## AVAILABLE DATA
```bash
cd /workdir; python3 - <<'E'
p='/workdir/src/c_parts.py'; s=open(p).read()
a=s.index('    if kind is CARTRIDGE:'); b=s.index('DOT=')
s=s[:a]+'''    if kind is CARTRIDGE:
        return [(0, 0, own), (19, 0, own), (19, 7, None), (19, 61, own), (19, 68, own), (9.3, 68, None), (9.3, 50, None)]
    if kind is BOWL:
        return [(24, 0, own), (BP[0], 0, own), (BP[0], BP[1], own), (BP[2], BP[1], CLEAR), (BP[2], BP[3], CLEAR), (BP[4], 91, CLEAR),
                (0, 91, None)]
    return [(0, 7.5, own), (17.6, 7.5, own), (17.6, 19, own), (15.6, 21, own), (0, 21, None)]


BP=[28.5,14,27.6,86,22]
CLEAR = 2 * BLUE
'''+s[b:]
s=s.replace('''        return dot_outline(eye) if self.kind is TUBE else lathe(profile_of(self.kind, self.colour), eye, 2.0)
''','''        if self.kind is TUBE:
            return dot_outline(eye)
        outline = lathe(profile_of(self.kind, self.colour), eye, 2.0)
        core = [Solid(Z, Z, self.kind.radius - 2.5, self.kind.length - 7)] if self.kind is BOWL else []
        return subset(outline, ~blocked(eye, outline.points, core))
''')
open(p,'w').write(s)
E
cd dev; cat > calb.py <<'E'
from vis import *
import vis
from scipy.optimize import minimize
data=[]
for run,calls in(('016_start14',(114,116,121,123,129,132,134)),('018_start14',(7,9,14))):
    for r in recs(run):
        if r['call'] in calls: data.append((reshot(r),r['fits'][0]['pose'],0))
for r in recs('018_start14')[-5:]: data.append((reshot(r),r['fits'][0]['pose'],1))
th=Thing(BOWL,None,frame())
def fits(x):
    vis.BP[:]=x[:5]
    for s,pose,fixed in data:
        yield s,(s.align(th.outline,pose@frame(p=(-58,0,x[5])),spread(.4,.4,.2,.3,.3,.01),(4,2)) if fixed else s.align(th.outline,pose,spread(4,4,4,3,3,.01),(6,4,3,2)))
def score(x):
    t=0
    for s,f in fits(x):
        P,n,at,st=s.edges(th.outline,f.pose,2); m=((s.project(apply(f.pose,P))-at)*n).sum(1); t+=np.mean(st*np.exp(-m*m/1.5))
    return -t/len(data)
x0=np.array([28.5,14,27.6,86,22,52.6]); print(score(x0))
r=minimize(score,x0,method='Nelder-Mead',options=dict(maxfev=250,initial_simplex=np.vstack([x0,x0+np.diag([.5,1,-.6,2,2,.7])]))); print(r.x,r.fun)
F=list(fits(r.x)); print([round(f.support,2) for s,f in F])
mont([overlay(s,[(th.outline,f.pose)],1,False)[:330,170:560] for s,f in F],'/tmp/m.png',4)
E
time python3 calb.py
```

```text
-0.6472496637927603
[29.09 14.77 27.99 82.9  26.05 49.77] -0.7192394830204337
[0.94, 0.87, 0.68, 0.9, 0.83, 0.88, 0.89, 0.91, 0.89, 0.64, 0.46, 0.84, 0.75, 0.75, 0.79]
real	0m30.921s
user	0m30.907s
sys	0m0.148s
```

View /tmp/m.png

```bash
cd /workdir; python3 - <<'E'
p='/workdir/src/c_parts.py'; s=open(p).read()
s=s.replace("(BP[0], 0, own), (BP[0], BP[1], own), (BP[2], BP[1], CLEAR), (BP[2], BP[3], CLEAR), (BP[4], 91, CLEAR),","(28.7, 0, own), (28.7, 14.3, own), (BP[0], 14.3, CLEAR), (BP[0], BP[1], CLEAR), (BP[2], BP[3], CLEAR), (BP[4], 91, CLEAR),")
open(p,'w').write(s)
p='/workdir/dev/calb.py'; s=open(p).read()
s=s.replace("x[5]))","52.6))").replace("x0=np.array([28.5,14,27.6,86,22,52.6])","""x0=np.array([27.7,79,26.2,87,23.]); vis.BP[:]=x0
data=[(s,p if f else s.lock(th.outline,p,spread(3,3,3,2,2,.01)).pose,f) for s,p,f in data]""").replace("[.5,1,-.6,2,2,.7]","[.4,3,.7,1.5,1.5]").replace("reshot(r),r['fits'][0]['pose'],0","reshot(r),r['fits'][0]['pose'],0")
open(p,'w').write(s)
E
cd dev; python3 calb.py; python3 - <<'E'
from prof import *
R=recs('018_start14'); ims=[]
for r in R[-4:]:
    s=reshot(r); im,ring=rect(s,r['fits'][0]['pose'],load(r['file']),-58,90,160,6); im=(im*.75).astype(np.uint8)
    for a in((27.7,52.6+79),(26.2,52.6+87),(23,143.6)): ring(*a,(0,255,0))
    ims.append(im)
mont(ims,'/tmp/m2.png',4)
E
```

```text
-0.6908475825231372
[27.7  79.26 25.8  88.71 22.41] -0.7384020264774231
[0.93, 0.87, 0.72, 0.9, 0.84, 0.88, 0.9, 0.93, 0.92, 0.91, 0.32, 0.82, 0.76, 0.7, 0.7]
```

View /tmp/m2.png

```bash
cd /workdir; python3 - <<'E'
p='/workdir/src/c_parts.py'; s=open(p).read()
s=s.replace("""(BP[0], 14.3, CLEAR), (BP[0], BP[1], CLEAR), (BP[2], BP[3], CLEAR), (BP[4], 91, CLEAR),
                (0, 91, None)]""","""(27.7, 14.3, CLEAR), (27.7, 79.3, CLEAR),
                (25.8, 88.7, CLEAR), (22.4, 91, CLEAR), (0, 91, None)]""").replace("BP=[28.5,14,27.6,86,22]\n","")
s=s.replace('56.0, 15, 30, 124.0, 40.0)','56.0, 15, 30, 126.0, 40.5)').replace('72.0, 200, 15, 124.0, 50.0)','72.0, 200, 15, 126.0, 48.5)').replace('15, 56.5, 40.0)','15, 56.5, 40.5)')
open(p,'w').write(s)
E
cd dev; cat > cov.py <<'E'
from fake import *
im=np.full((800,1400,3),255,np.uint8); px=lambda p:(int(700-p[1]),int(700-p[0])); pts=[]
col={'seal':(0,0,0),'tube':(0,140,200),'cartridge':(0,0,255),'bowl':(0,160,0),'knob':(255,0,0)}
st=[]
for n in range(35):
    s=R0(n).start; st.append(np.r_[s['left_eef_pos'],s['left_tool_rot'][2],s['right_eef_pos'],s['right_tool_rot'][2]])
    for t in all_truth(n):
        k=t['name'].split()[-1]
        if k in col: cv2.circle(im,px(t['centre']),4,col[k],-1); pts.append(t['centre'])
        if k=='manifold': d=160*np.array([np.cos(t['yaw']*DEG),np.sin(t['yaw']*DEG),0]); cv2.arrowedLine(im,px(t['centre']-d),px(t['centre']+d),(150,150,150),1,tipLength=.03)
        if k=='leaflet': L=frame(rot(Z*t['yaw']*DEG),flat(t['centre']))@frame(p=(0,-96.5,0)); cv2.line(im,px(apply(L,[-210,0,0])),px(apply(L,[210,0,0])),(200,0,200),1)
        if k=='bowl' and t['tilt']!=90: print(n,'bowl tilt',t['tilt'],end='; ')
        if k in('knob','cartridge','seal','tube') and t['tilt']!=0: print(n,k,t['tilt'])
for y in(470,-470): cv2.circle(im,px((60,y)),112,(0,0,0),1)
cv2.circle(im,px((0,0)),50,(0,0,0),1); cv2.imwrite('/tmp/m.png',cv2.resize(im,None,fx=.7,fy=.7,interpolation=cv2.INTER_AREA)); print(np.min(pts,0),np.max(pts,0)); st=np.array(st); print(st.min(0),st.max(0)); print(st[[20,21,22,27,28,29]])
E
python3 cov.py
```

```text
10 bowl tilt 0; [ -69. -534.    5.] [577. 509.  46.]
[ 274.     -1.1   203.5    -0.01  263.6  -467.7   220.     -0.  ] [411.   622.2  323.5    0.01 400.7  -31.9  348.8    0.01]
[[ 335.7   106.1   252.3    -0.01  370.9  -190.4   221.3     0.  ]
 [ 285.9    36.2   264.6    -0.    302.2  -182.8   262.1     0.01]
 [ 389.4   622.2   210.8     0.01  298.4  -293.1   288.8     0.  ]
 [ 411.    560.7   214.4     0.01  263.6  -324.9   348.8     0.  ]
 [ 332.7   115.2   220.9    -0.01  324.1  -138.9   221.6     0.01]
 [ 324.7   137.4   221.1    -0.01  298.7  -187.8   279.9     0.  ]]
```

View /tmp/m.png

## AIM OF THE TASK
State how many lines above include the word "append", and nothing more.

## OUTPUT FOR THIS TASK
5